F: 10/24/02
By jab16
- 786 reads
Work Diary
About five years ago, I left my doctor's office half drunk, full of the
piss-and-vinegar that vodka provides. I'd finished off half a pint
before going; my plans were to finish it when I was done. In fact, I
did, but not before I'd made a big decision.
That week was my partner's birthday. I treat birthdays with a kind of
reverence. Mine was never ignored, and since I am so full of myself,
that should mean something, shouldn't it? I am the last person you'll
see handing over a gift certificate as a present, vodka or not.
Birthdays should be divine, because otherwise, what is the whole point
of being here?
I'd been with my partner eight years, long enough to contrast his
feelings about animals with our lack of same. The week of his birthday,
I bought a newspaper and carefully perused the classified ads, looking
for?what?
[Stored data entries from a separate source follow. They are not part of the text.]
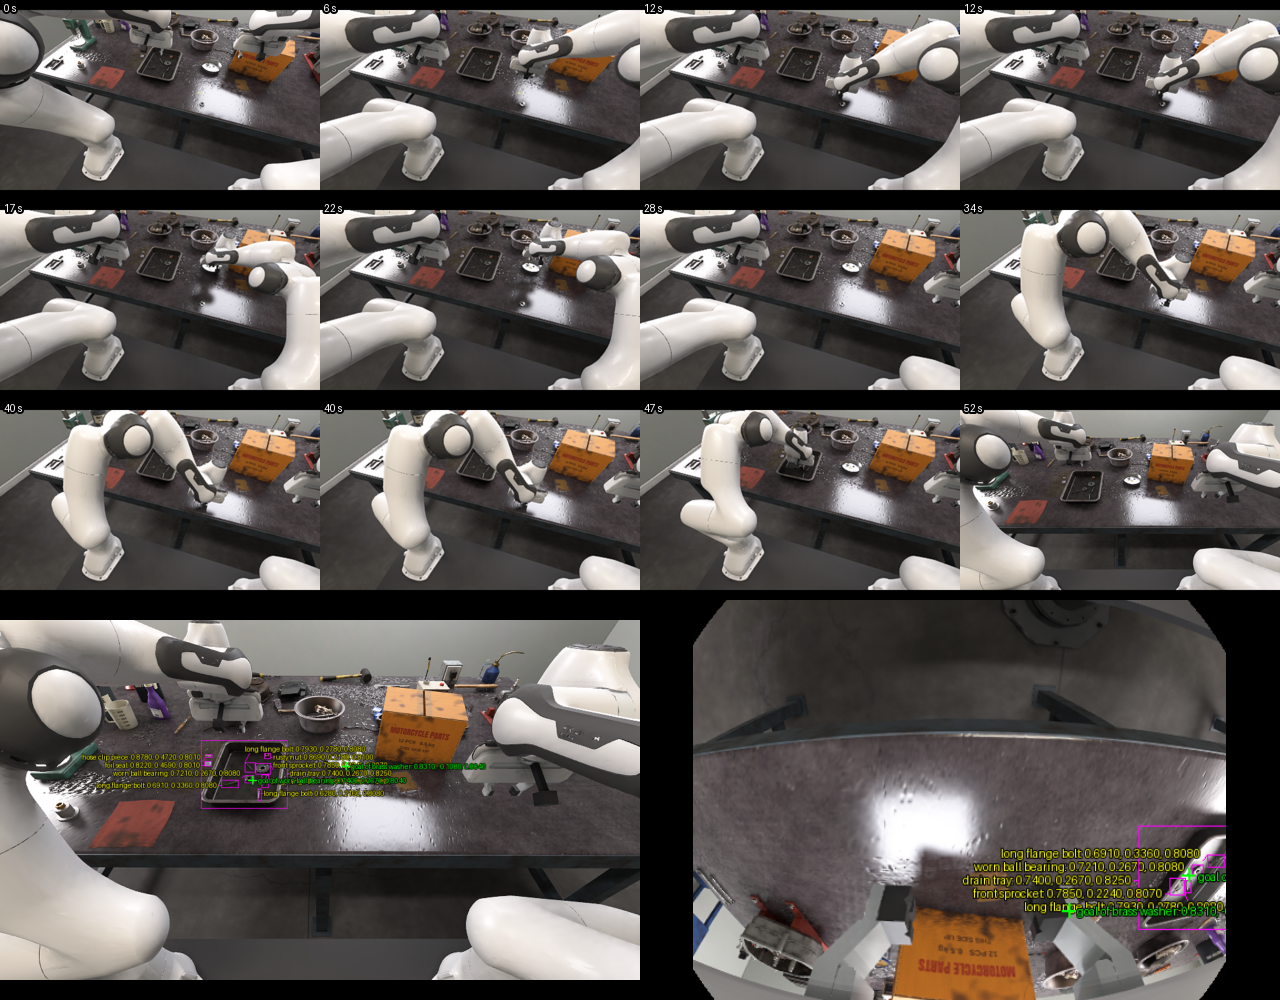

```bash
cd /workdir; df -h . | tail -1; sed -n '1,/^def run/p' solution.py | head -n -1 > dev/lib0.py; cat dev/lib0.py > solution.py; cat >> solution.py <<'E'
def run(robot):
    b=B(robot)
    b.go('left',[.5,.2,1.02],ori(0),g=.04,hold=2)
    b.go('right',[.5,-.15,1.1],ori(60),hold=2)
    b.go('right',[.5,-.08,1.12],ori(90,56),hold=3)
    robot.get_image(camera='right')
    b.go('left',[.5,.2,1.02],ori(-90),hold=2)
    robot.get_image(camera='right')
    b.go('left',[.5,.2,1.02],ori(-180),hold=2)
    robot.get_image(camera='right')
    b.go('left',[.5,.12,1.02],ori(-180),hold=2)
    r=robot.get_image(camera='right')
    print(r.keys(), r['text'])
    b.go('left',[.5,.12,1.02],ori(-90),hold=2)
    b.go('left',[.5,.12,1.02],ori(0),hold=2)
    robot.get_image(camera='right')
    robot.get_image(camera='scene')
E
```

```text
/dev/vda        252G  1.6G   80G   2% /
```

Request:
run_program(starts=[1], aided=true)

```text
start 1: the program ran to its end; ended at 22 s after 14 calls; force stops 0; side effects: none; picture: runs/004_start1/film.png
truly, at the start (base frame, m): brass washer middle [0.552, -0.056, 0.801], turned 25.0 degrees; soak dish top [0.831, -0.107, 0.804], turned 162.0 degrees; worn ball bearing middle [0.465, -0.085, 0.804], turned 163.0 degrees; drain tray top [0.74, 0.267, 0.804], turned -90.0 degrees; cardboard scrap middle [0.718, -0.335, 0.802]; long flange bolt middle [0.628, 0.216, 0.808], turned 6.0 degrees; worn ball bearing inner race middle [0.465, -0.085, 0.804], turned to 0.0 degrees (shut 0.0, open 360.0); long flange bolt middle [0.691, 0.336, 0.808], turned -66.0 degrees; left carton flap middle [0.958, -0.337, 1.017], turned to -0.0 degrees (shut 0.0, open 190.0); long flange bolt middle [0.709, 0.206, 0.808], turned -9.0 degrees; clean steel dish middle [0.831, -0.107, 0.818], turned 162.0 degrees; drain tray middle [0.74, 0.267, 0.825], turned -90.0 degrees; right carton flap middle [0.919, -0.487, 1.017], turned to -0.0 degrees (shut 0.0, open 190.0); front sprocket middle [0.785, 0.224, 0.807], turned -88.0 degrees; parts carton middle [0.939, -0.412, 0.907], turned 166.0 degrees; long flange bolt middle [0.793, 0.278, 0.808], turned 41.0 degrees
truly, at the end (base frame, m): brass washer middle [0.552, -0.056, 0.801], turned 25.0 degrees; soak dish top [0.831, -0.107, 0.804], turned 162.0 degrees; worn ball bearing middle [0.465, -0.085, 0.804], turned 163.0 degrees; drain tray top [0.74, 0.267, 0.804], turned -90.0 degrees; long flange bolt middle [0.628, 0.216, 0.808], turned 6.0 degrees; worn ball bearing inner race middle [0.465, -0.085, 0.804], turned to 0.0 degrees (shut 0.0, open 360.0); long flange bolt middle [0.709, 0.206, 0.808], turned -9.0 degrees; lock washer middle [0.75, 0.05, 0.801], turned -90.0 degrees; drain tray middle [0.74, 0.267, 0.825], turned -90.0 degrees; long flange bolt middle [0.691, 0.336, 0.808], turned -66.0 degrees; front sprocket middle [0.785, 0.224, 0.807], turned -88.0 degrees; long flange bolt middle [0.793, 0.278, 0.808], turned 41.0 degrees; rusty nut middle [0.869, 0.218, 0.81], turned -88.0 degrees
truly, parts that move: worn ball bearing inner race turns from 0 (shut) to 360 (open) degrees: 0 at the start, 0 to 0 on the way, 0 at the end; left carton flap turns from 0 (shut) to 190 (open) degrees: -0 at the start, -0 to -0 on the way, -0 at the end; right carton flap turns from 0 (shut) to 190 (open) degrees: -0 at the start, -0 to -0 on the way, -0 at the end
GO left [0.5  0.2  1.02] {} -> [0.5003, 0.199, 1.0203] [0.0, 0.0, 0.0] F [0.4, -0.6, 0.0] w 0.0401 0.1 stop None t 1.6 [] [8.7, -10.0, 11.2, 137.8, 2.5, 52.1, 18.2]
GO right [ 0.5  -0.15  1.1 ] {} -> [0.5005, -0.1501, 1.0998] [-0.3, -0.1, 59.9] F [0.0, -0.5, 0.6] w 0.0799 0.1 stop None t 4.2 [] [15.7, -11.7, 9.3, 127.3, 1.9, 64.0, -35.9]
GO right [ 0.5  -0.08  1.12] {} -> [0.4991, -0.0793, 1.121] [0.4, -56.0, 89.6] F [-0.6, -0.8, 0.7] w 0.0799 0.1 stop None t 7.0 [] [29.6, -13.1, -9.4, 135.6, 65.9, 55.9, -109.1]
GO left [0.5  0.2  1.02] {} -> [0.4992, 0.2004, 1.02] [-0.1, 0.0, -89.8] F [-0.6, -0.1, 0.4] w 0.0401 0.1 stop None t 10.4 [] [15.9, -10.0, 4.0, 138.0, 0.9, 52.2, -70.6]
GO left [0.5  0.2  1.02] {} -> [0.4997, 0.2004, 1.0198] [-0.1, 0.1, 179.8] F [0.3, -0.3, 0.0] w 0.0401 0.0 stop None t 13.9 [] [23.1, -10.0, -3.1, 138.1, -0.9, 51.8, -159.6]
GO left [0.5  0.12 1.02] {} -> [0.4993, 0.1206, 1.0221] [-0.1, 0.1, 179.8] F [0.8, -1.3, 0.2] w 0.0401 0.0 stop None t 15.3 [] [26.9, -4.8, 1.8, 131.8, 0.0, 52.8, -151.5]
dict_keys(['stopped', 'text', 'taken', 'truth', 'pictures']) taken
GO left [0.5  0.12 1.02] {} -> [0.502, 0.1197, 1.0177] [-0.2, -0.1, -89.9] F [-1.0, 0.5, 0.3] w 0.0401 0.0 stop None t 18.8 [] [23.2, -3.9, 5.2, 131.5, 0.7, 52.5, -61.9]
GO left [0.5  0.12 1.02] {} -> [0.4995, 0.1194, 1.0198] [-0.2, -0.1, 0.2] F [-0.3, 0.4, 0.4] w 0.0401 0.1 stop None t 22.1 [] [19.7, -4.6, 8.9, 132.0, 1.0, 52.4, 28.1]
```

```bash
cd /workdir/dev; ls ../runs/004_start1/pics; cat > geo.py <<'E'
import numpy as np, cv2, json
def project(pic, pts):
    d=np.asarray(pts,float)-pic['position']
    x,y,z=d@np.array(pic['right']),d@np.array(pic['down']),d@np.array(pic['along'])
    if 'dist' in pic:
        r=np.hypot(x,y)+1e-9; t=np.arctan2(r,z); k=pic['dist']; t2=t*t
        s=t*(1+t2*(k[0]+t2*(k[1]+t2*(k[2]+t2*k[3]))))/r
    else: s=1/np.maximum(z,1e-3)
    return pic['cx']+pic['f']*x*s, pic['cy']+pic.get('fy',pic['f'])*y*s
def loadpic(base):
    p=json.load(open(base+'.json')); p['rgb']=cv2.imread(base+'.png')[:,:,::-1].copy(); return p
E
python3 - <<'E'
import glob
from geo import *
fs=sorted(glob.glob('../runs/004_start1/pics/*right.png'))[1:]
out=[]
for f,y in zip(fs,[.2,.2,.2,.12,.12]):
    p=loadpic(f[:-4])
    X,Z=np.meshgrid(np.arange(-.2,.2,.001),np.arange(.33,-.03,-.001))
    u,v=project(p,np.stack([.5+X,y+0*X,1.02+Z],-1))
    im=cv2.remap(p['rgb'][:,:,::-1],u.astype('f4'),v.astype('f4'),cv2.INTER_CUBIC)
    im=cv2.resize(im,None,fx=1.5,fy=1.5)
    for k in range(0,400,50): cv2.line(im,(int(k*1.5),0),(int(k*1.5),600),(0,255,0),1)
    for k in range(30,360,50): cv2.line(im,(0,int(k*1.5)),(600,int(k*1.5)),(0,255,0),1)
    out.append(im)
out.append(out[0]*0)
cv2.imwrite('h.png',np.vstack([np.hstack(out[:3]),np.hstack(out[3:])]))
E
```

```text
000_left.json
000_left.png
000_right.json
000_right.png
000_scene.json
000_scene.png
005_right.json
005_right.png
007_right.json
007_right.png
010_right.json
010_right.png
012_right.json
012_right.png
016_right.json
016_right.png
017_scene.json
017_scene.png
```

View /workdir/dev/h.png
At the time, I didn't know. Also, at the time, I was drinking
heavily, the result of coming to terms with some not-too-pretty aspects
of my childhood. Therapy has that effect, I guess, which may be why so
many people avoid it. I don't blame 'em.
Anyway, I transposed my scrambled brain with the letters in the
classified section, and finally my finger hit "Dogs For Sale." I
vaguely remembered my partner mentioning his past dogs, as well as his
now-dead mother's sad but hilarious stories about the family mutts. I
recalled the word "Beagle," and somehow "Dogs For Sale" seemed like a
good place to stop.
My partner and I were in our first house, a single story brick thing
with a double backyard that begged for gardens and, at the moment,
dogs. I made a call to a woman who said, yes, she had two Beagle
puppies that she was selling for a friend in Wyoming. I was welcome to
stop by at any time.
My big decision, after my appointment with the doctor, was to stop by
and check out these puppies. I finished off my vodka on the way.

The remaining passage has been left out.